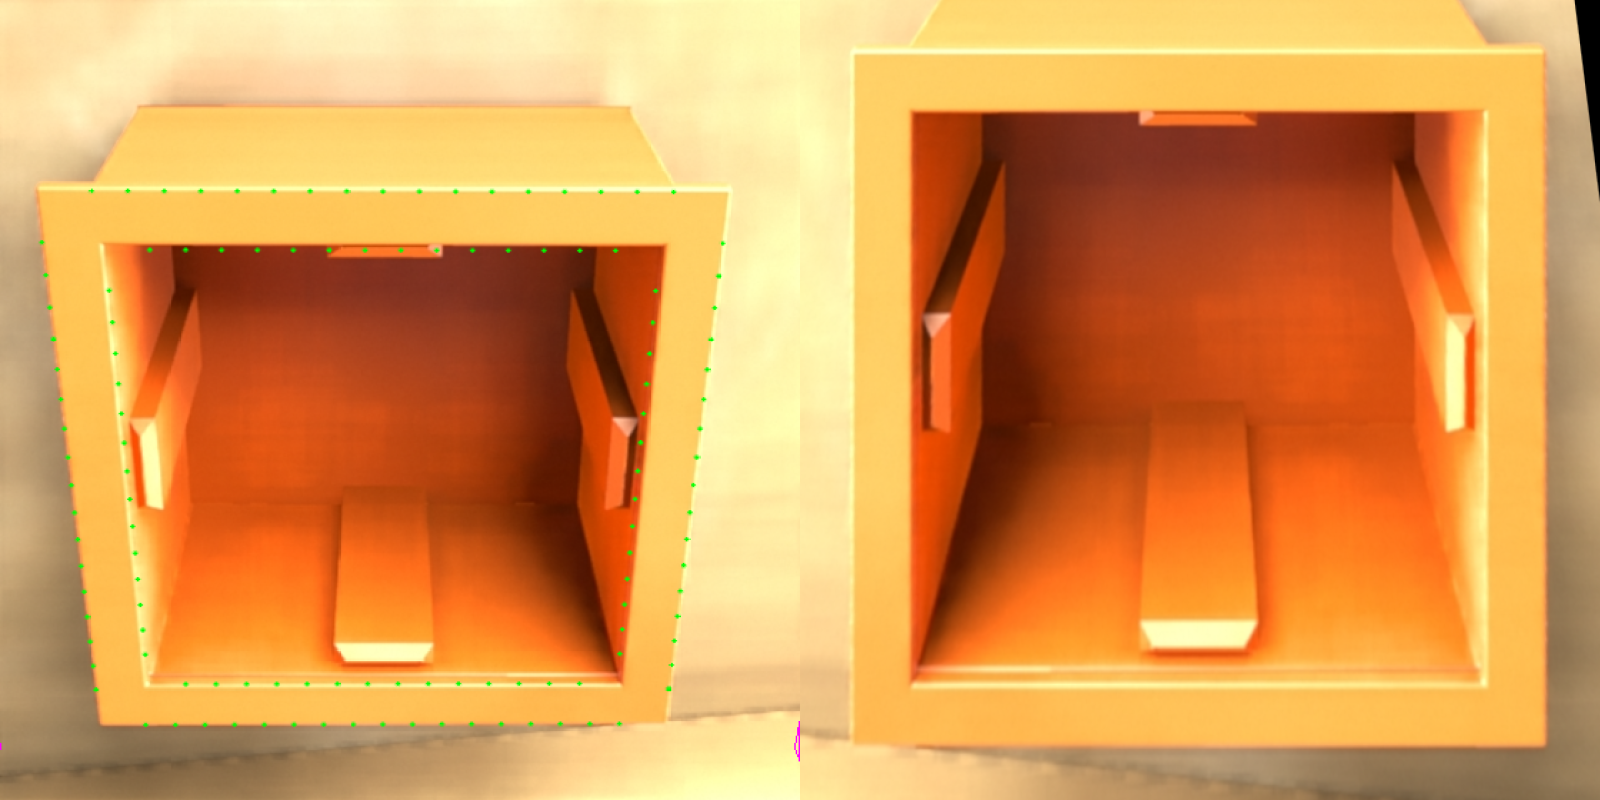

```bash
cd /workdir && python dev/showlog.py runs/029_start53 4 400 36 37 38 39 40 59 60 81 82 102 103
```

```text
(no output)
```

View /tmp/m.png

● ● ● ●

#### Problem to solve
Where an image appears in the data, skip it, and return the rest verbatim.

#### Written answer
```bash
cd /workdir && python dev/showlog.py runs/029_start53 4 400 36 37 38 39 40 59 60 81 82 102 103
```

```text
(no output)
```

View /tmp/m.png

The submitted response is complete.